Rebecca Katers of the Clean Water Action Council, the local environmental organization that is monitoring cleanup plans, reacted cautiously. She noted that the EPA emission tests will not be official until they have been subjected to rigorous quality assurance reviews.

Katers said pilot-scale projects sometimes offer promises not fulfilled by commercial-scale ventures. Should furnace technology be used on the Fox River, she said, the public should be offered guarantees about clean emissions.

“If this is all true, it would be a big benefit to the cleanup to have a permanent destruction of the PCBs,” Katers said, “but we need to see the proof, and we need assurances that if it doesn’t check out once a furnace is operating, that it will be shut down.”

Paper company officials were unavailable for comment on short notice Friday and Saturday.

In addition to the studies, Minergy joined with two other companies — J.F. Brennen, a dredging company in LaCrosse, and Earth Tech, an environmental consulting firm in Sheboygan — to present a conceptual design of a river cleanup using three industrial melters. The first would be located at Little Lake Butte des Morts, melting 600 tons of sediment and producing 250 tons of glass aggregate daily.

The other two would be located in a single facility near the Green Bay stretch of the river, melting 1,200 tons of sediment and producing 500 tons of glass daily.

The furnaces would be quiet, would not emit odors and would be housed within buildings about the size of a grocery store, said Terry Carroll, Minergy’s regional manager.

“It would be a pretty friendly building,” Carroll said. “There are not a lot of moving parts in something like this.”

Carroll said the company easily can market the 750 tons of aggregate that would be produced daily for 16 years. He said the company already is selling the 250 tons of glass produced daily at its sludge-burning plant in Neenah.
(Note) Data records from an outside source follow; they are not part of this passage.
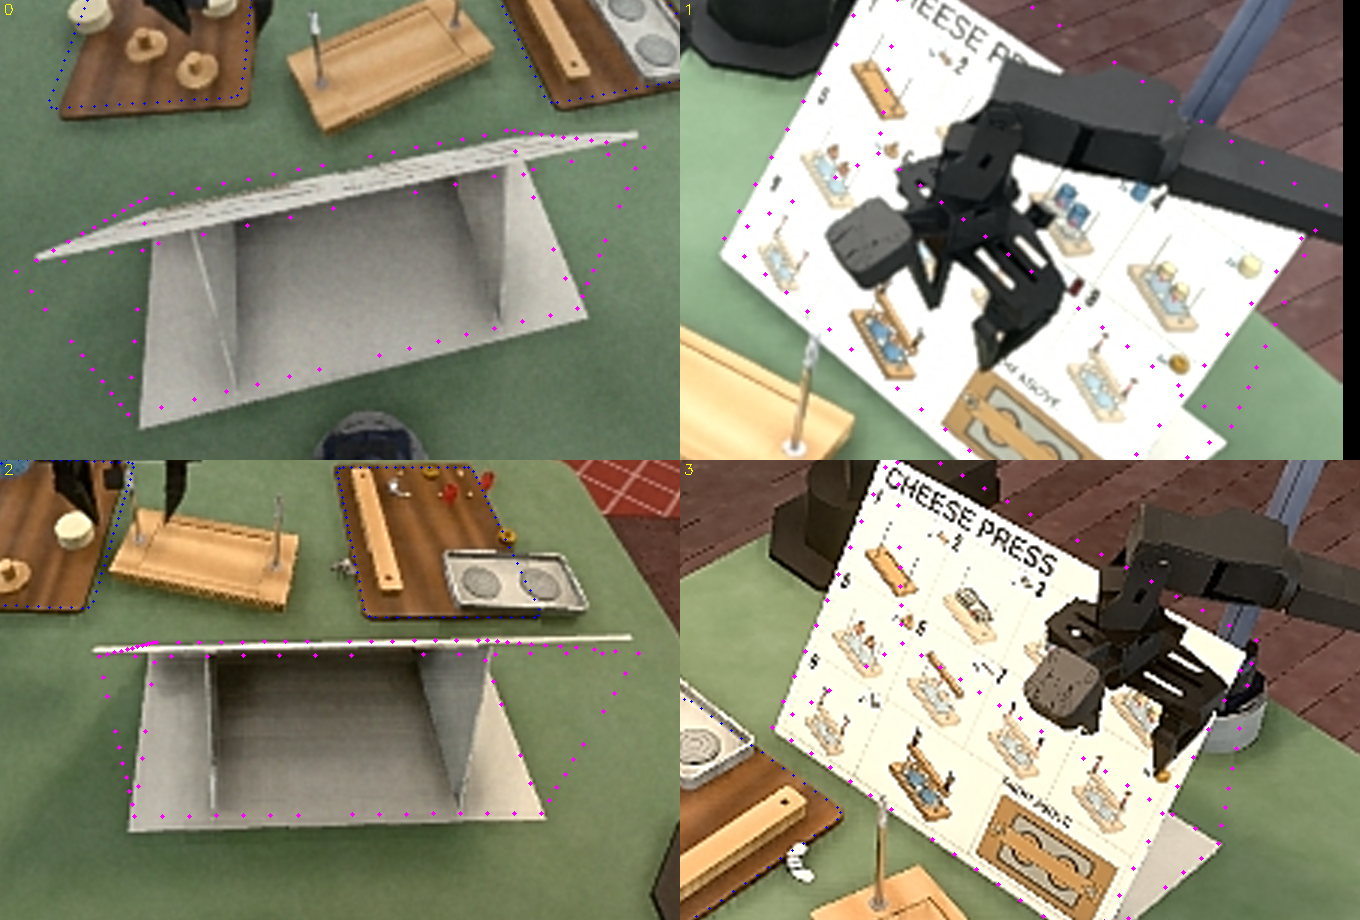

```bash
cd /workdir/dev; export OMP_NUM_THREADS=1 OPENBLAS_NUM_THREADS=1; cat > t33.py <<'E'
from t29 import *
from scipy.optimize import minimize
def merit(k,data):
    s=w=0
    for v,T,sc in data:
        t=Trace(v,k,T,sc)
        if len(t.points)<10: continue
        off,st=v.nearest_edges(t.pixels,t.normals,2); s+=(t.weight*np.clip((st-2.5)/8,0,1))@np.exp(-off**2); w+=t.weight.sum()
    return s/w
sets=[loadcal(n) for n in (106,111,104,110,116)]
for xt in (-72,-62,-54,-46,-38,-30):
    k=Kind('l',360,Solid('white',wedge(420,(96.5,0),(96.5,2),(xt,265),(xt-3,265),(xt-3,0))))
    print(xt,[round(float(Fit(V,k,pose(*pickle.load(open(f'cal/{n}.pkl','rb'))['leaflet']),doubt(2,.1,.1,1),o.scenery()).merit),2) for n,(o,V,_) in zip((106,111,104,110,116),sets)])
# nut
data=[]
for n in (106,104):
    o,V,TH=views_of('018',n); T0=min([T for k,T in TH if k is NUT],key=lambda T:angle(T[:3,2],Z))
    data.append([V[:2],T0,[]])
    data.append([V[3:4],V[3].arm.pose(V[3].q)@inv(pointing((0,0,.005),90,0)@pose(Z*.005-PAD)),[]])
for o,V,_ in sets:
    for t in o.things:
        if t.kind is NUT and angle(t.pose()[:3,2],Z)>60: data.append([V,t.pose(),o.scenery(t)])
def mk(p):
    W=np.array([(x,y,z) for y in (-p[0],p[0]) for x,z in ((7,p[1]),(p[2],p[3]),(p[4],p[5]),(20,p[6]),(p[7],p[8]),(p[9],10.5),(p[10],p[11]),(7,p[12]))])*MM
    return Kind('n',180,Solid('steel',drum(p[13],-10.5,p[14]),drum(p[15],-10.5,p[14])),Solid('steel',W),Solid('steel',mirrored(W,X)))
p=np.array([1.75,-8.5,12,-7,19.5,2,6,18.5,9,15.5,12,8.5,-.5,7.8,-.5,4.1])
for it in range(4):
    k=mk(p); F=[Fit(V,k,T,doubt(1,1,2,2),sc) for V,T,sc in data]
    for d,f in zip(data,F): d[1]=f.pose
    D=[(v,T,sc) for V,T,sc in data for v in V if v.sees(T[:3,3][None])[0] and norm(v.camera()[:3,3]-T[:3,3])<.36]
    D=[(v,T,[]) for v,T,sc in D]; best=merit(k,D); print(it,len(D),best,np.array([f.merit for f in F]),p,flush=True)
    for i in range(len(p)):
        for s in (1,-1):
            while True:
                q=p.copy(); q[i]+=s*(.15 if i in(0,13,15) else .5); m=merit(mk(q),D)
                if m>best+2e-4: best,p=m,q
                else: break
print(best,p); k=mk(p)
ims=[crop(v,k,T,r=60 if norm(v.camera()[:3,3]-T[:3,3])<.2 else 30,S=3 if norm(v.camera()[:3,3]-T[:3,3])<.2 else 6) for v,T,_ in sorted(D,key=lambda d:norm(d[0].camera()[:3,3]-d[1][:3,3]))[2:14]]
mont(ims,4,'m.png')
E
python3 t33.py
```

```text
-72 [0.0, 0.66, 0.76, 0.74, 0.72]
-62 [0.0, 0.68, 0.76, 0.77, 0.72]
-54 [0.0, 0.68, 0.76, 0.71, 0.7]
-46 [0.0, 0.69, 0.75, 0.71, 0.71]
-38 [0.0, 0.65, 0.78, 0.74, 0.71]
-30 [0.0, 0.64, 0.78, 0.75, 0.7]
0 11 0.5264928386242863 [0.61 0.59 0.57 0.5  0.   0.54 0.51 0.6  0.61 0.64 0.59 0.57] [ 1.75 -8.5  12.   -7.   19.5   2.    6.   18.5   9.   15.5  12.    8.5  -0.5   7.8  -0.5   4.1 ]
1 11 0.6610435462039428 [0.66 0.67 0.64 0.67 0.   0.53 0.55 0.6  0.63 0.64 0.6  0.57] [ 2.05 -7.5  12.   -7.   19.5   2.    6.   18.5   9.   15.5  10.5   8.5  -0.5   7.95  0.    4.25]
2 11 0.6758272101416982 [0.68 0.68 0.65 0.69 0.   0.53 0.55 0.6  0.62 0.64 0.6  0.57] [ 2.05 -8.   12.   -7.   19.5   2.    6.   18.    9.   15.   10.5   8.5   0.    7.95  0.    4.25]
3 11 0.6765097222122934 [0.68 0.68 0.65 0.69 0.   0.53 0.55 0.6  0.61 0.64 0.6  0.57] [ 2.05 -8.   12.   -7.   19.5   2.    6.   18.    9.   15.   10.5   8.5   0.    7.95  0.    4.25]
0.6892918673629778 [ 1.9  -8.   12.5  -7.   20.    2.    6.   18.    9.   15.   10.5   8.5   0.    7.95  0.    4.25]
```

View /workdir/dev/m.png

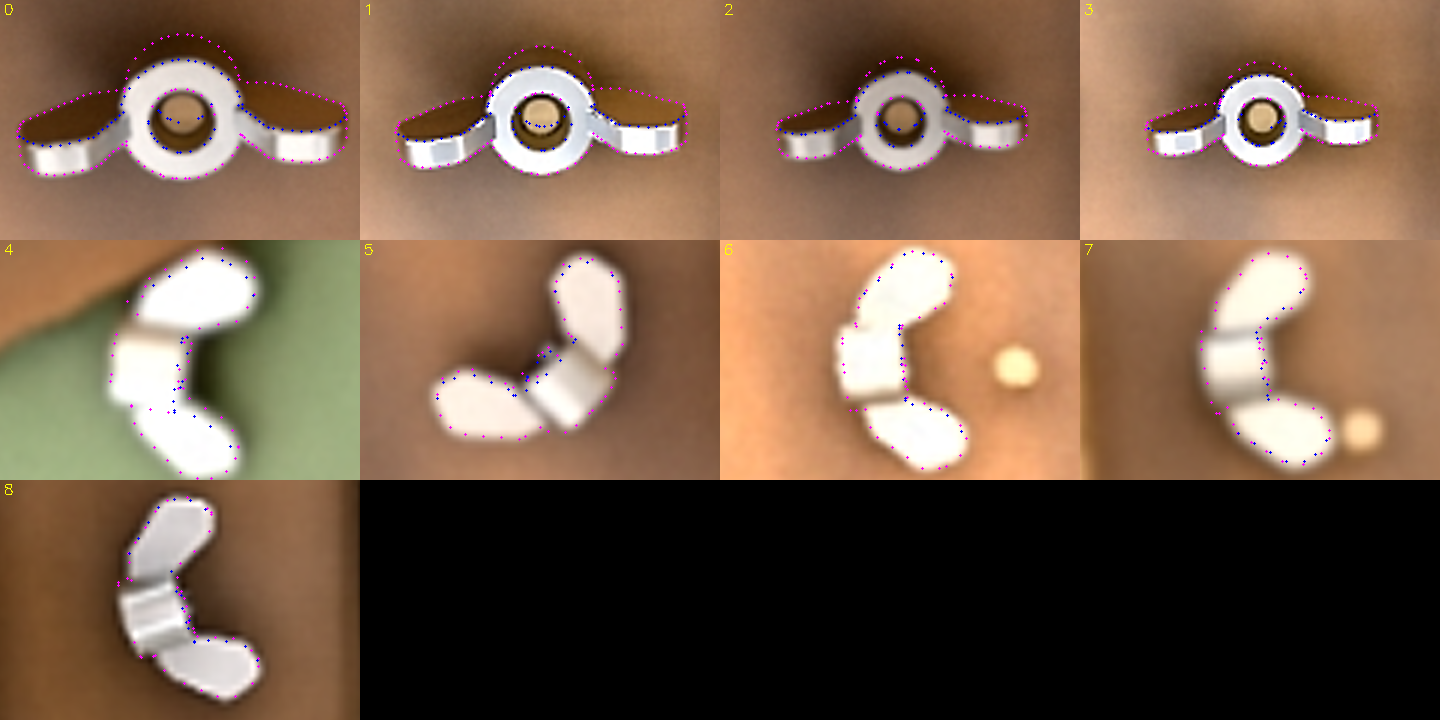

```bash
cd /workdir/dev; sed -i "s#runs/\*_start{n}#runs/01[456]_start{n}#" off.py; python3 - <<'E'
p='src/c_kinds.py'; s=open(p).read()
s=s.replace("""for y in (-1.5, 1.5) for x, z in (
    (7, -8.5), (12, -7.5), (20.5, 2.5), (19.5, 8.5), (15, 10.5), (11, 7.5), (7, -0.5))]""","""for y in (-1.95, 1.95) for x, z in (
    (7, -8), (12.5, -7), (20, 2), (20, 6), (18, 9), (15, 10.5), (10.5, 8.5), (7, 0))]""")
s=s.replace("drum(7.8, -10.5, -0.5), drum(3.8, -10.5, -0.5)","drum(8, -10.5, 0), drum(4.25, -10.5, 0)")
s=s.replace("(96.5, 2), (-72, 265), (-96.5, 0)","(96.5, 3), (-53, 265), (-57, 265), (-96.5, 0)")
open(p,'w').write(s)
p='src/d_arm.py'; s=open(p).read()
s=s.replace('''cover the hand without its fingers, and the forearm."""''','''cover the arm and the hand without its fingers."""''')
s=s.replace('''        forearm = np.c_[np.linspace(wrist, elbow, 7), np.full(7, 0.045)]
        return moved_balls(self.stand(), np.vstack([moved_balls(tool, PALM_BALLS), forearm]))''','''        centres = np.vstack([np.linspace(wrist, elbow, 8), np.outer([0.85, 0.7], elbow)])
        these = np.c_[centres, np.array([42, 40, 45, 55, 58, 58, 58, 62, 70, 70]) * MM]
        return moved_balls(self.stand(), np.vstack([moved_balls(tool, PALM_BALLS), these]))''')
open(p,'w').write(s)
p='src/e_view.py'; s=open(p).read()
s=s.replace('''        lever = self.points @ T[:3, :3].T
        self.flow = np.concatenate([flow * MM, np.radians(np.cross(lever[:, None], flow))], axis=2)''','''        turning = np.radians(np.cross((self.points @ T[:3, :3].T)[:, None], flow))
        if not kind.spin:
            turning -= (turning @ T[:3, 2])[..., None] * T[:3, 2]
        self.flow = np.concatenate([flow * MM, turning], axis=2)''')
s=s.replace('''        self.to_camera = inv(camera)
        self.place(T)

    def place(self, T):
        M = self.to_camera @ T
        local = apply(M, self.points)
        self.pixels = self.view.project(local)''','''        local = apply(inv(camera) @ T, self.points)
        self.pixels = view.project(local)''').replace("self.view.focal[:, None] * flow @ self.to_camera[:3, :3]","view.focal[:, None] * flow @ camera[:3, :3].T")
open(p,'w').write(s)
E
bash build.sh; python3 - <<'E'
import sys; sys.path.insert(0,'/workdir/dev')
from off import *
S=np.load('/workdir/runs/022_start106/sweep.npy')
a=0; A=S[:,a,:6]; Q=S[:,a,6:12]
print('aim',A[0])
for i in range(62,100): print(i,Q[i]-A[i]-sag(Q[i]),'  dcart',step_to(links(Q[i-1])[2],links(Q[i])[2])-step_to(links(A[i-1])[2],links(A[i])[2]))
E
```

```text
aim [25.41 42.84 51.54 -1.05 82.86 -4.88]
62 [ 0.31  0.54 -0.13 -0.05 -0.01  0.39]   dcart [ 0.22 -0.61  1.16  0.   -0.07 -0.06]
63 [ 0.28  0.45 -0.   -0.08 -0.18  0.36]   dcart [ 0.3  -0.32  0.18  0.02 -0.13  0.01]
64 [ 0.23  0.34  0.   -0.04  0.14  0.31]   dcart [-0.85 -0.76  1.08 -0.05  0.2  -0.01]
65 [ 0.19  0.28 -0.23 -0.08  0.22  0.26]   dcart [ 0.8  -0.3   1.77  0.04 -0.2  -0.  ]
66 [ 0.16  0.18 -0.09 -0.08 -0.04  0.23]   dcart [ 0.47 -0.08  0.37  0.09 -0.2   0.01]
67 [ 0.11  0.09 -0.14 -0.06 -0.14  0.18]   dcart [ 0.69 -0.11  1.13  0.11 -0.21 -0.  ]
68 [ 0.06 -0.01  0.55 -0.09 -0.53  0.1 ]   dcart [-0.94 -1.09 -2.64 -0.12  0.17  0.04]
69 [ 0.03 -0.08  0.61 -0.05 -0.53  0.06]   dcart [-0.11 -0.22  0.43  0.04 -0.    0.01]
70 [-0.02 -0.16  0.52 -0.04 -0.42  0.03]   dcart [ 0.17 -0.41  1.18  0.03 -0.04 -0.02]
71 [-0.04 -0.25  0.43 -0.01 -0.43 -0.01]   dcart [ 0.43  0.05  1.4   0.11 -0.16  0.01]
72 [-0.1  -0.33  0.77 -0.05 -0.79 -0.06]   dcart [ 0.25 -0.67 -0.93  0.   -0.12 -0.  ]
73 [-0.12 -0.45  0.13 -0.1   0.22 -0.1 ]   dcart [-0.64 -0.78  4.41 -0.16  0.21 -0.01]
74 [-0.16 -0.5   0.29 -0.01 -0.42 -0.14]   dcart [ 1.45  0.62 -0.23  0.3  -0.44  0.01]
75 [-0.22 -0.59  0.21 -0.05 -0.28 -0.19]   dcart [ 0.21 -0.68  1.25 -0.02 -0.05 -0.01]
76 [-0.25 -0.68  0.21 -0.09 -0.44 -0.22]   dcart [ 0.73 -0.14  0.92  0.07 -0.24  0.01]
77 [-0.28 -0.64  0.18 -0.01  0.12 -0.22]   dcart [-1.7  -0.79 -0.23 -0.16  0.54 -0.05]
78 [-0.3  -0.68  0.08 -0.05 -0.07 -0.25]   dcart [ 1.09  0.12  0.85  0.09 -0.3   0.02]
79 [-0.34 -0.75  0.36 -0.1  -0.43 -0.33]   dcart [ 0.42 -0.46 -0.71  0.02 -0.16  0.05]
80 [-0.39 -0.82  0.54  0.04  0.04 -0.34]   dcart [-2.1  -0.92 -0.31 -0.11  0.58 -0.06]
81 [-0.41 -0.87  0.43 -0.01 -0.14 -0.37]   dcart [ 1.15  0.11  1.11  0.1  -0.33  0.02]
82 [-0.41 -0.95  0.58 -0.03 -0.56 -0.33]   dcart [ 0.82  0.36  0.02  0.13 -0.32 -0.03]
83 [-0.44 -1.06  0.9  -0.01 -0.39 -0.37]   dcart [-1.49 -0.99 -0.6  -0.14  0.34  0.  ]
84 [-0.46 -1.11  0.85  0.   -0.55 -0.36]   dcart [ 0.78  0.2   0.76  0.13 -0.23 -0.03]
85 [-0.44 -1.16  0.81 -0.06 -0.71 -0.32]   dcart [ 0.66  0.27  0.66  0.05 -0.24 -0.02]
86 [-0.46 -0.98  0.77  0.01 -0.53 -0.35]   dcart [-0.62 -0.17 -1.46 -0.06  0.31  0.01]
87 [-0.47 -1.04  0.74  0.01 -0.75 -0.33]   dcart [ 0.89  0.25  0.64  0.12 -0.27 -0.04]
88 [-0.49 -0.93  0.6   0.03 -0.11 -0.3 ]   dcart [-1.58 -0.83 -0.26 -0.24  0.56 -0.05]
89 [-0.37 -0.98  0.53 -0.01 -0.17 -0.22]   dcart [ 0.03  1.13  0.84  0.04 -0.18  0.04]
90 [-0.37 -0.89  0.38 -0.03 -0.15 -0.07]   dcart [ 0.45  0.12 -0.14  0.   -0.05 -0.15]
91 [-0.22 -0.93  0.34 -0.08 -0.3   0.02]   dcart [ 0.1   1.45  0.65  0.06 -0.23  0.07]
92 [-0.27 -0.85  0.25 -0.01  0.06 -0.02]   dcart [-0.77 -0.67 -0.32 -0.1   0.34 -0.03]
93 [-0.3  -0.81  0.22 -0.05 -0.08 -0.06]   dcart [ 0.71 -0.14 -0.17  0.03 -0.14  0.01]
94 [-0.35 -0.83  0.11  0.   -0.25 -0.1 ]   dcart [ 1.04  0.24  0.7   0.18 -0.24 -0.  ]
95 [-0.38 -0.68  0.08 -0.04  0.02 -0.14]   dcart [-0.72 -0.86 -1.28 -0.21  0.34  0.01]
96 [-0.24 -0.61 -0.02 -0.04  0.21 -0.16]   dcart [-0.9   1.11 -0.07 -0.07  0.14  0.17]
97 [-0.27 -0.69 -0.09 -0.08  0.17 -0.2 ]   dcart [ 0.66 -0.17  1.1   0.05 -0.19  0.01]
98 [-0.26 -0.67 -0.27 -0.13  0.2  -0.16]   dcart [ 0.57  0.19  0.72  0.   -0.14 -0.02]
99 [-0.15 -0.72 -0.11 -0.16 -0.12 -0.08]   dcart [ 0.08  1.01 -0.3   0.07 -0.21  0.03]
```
The aggregate can be used as construction fill, Carroll said, and as much as 40,000 tons are needed to build a single warehouse above grade. A four-lane highway can use 50,000 tons per mile.

“We have trouble filling large orders because we have a limited supply,” he said.

If all 7.25 million cubic yards of contaminated sediment from the Fox were melted in furnaces, Carroll said, it would produce 3 million tons of glass aggregate during the life of the project.

Ed Lynch, the DNR official coordinating the cleanup studies and the DNR response to the public comments, said the melter studies are good news for the agency.

“We left the door open to look at this as a possible remedy in the cleanup plan,” Lynch said. “It puts us in a favorable position. It allows two options instead of one (for dredged sediments) and it allows us to balance between the two.”

DNR officials said a mix of technologies remains a possibility. Paulson said the paper companies that are expected to pay for the cleanup would have to support the technology as would municipal officials in the Fox Valley.

Appleton Mayor Tim Hanna said Minergy’s concept sounded promising.

“If this works, it has to be better than landfilling the stuff,” Hanna said. “If you can get rid of it, rather than moving out of the river and into the land, isn’t that better?”